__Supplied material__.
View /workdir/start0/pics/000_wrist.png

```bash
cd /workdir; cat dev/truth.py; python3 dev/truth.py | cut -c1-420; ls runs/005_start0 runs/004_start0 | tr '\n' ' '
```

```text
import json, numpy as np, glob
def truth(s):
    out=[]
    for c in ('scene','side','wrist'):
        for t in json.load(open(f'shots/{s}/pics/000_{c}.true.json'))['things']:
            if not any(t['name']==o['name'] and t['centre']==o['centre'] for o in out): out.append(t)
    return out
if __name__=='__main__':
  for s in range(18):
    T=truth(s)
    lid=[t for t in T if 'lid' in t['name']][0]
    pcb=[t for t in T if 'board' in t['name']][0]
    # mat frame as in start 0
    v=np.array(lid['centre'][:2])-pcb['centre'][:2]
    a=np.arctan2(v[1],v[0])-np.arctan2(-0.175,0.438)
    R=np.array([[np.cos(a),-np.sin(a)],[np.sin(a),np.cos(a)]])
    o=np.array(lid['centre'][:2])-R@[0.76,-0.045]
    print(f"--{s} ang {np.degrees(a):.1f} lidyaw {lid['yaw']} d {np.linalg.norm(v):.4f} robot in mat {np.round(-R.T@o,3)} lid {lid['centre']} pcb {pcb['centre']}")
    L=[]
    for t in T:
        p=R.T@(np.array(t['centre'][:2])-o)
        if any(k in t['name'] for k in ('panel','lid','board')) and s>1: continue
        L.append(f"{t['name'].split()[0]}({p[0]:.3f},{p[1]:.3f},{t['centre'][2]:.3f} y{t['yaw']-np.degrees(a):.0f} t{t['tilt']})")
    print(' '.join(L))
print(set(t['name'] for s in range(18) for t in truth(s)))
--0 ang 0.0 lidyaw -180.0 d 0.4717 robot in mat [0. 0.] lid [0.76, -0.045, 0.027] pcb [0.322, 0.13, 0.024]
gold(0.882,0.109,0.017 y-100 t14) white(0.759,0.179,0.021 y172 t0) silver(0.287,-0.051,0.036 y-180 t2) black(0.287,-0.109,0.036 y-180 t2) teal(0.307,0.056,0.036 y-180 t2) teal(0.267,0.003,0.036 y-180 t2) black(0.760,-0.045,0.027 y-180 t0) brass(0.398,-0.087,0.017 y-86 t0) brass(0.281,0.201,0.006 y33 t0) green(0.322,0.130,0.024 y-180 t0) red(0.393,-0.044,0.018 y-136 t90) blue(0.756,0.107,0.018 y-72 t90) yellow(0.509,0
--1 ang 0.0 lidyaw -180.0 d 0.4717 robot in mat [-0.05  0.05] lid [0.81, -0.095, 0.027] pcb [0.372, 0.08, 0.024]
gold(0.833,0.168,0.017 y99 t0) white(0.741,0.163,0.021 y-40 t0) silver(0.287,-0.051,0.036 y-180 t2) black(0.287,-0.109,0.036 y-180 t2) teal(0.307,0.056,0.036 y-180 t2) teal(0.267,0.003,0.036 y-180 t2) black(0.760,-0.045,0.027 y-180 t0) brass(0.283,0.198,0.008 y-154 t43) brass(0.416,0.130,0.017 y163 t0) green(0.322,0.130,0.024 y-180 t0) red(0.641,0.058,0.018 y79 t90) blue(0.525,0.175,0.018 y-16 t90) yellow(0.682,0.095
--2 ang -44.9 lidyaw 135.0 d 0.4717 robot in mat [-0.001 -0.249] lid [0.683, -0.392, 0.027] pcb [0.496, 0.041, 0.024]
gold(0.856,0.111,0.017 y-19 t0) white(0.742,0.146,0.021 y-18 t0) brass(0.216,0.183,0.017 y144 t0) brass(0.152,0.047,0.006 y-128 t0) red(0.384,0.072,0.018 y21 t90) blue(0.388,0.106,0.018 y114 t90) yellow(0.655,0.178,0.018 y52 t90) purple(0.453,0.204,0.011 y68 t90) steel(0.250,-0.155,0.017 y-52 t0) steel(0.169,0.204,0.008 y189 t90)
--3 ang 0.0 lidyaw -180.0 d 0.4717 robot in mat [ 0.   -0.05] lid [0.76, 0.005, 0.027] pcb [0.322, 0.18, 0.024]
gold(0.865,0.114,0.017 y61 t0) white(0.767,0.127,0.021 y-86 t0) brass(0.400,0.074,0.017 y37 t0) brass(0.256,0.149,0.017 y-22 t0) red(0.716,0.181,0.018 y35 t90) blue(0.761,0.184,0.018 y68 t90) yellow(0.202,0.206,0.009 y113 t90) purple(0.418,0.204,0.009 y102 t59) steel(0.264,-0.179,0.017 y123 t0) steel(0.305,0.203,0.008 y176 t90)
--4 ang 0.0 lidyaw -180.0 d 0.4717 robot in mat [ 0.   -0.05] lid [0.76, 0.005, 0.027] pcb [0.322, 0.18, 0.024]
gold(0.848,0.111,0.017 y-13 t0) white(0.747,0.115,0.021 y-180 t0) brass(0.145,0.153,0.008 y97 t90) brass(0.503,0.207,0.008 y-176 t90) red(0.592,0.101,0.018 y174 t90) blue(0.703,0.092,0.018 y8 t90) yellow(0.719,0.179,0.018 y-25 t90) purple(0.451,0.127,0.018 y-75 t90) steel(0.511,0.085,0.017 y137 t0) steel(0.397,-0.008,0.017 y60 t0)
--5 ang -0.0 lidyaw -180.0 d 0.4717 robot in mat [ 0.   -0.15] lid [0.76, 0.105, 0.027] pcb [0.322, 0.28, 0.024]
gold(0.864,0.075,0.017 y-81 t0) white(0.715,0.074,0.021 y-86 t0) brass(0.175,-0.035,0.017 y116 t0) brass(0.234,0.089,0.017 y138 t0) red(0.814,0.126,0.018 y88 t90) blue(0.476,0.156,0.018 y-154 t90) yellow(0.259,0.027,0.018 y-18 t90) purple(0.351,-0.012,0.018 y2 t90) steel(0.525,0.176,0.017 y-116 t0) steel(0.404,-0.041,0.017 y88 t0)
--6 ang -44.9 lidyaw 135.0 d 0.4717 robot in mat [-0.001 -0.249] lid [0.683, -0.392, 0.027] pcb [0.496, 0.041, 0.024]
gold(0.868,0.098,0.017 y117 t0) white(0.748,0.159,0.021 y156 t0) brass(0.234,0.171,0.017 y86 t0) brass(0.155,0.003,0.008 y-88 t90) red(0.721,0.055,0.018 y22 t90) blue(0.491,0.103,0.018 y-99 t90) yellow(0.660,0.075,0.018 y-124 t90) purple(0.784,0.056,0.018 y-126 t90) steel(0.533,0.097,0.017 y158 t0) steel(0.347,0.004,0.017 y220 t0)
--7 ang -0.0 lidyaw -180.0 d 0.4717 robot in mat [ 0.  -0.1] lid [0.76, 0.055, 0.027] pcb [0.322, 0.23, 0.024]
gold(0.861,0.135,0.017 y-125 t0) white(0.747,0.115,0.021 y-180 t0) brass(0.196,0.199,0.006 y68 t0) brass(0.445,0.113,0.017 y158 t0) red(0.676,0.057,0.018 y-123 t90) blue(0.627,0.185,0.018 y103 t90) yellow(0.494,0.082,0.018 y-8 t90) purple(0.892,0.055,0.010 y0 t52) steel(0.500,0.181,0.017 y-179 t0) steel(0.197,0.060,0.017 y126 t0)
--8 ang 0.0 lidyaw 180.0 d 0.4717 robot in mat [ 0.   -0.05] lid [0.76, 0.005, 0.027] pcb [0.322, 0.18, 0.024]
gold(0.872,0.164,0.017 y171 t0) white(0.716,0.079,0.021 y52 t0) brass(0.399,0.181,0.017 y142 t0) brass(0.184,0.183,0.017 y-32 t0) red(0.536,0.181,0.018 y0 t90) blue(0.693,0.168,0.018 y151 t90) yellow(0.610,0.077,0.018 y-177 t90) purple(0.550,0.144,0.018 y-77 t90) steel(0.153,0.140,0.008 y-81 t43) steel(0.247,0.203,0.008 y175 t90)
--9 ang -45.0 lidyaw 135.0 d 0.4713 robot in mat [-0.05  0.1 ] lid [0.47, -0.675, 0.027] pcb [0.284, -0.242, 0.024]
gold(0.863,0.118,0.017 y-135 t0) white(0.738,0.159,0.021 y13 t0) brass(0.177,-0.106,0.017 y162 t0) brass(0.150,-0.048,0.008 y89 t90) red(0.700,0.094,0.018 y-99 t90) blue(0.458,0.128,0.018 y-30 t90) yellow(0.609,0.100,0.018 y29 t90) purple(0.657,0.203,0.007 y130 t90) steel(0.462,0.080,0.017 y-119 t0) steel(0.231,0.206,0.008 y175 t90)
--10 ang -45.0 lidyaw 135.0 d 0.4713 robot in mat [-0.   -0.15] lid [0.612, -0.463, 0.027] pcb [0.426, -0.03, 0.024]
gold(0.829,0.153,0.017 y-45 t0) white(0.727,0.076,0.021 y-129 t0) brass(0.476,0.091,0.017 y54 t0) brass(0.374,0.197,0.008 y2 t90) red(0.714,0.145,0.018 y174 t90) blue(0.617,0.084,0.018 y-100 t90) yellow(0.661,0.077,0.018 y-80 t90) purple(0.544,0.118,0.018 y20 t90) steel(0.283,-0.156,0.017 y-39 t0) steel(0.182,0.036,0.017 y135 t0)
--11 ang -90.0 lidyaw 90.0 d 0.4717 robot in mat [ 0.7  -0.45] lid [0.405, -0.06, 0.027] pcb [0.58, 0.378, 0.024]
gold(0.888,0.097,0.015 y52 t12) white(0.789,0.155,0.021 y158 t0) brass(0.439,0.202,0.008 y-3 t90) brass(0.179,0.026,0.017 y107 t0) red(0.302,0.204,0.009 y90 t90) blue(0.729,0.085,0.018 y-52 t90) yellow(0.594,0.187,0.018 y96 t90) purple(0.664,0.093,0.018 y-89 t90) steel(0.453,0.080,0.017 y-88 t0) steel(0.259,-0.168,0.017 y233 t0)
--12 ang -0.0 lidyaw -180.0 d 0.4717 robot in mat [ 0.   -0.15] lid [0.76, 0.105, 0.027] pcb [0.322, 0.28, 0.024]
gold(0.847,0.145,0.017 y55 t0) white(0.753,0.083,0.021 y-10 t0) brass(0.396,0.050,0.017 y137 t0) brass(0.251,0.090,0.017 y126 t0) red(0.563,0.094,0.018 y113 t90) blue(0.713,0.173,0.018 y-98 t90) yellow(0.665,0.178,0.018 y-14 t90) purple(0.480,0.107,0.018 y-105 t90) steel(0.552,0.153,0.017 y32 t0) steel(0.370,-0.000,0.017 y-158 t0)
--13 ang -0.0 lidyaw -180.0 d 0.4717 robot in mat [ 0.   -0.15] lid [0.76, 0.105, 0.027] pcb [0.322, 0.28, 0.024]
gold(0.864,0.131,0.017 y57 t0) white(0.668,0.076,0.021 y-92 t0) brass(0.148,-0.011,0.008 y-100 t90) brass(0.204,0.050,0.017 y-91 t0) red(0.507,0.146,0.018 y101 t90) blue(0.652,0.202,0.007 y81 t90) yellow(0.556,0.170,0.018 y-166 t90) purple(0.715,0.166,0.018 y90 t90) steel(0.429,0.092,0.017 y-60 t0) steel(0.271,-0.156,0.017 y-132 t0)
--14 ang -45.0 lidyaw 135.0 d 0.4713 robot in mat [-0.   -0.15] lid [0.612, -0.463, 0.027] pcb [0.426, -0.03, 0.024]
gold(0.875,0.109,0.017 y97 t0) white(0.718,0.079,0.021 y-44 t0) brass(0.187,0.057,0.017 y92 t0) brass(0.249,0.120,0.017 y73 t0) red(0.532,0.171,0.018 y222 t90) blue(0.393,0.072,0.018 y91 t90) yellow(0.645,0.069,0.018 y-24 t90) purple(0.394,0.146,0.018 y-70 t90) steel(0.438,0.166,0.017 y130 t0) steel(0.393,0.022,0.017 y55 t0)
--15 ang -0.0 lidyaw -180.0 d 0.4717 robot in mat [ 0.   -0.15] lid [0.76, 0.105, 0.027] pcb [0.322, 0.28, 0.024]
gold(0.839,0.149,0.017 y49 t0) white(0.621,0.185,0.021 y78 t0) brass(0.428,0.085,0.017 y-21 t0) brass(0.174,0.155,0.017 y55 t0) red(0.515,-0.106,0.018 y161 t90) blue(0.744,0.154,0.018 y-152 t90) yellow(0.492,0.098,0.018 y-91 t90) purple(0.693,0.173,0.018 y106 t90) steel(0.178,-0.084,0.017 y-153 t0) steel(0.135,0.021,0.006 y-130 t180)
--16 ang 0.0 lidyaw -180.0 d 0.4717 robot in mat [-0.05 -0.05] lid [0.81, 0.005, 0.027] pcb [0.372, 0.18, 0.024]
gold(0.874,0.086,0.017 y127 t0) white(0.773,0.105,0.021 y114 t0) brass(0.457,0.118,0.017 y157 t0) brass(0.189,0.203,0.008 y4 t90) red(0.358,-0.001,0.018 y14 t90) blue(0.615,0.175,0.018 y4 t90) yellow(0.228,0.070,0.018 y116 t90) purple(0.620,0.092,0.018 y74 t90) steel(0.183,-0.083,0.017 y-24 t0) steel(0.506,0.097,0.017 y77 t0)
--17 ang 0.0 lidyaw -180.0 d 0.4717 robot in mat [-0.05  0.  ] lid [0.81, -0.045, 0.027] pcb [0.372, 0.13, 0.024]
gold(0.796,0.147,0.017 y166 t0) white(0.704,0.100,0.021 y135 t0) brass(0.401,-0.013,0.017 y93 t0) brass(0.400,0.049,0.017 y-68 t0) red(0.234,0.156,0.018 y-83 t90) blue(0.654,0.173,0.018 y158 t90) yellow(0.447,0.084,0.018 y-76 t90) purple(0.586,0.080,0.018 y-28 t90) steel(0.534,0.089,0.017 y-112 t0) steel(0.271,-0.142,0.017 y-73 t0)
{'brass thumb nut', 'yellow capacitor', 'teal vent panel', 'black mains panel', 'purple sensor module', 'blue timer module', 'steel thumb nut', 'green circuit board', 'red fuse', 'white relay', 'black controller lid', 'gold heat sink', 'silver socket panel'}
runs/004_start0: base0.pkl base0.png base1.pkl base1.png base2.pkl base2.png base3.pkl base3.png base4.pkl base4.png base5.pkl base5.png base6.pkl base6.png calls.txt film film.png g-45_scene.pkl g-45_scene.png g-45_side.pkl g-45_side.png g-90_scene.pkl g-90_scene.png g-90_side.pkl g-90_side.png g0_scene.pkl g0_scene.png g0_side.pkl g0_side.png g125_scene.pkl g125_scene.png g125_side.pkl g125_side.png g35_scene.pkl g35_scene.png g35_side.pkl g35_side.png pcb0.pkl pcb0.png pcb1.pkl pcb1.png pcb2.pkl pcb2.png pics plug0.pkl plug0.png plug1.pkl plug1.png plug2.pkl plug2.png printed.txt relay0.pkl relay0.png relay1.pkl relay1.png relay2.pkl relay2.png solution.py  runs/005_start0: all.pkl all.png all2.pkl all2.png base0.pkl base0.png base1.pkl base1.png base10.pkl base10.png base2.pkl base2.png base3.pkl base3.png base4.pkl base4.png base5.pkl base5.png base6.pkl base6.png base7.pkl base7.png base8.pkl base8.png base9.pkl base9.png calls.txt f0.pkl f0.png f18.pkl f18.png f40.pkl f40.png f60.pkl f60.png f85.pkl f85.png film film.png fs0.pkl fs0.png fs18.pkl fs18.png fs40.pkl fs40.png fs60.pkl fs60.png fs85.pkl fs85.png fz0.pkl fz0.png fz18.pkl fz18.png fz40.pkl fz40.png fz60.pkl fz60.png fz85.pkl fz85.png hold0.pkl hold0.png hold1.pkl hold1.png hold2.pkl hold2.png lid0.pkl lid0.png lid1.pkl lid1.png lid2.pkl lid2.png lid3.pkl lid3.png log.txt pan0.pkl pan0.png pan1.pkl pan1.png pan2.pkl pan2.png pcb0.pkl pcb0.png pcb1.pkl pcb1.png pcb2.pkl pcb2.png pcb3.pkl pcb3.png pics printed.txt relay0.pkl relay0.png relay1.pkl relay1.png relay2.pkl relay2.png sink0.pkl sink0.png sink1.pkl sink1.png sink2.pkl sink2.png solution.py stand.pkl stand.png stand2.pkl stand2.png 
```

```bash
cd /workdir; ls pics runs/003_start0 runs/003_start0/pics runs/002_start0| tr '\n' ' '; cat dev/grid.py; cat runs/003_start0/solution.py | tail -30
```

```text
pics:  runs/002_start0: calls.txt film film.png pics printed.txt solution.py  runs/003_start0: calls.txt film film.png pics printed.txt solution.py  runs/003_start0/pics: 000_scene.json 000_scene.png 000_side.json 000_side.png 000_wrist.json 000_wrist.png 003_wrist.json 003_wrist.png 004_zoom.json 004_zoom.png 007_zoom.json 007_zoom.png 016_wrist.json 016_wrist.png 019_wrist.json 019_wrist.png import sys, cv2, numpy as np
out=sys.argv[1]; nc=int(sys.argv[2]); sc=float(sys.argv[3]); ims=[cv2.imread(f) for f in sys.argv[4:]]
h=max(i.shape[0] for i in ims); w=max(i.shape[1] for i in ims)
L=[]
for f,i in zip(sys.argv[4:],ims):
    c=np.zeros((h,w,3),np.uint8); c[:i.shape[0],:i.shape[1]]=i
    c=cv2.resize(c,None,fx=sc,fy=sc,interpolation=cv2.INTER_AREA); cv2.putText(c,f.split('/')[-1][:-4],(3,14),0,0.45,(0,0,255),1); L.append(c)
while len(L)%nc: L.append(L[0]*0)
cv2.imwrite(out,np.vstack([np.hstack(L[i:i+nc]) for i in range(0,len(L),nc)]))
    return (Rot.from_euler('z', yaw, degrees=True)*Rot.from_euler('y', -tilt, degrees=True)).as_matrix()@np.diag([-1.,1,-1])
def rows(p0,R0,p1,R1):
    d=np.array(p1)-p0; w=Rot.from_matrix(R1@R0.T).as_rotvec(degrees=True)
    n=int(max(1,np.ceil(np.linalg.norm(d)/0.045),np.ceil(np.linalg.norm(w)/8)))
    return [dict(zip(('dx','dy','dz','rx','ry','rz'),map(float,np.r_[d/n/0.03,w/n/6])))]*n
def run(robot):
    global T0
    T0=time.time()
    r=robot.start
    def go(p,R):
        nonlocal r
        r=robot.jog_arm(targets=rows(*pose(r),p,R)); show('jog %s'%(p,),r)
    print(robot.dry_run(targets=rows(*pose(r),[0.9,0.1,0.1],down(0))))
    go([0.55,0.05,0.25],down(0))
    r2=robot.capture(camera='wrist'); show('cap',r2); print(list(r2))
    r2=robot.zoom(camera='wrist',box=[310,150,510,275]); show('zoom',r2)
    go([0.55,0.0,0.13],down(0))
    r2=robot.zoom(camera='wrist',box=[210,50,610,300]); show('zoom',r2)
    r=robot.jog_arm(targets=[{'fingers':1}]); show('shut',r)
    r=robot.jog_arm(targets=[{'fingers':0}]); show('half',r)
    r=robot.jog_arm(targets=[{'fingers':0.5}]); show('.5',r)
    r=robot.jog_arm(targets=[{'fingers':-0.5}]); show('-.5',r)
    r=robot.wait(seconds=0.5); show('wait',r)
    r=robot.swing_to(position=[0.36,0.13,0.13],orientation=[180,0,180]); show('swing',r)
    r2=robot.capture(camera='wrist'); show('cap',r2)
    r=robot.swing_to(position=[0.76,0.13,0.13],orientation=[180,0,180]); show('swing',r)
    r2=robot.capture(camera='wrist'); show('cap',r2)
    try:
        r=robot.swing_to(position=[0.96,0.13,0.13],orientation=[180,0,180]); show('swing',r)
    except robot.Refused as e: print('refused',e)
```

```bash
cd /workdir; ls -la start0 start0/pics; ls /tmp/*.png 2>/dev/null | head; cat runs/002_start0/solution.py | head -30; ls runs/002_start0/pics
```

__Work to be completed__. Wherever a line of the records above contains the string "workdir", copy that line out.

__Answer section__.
View /workdir/start0/pics/000_wrist.png
cd /workdir; cat dev/truth.py; python3 dev/truth.py | cut -c1-420; ls runs/005_start0 runs/004_start0 | tr '\n' ' '
cd /workdir; ls pics runs/003_start0 runs/003_start0/pics runs/002_start0| tr '\n' ' '; cat dev/grid.py; cat runs/003_start0/solution.py | tail -30
cd /workdir; ls -la start0 start0/pics; ls /tmp/*.png 2>/dev/null | head; cat runs/002_start0/solution.py | head -30; ls runs/002_start0/pics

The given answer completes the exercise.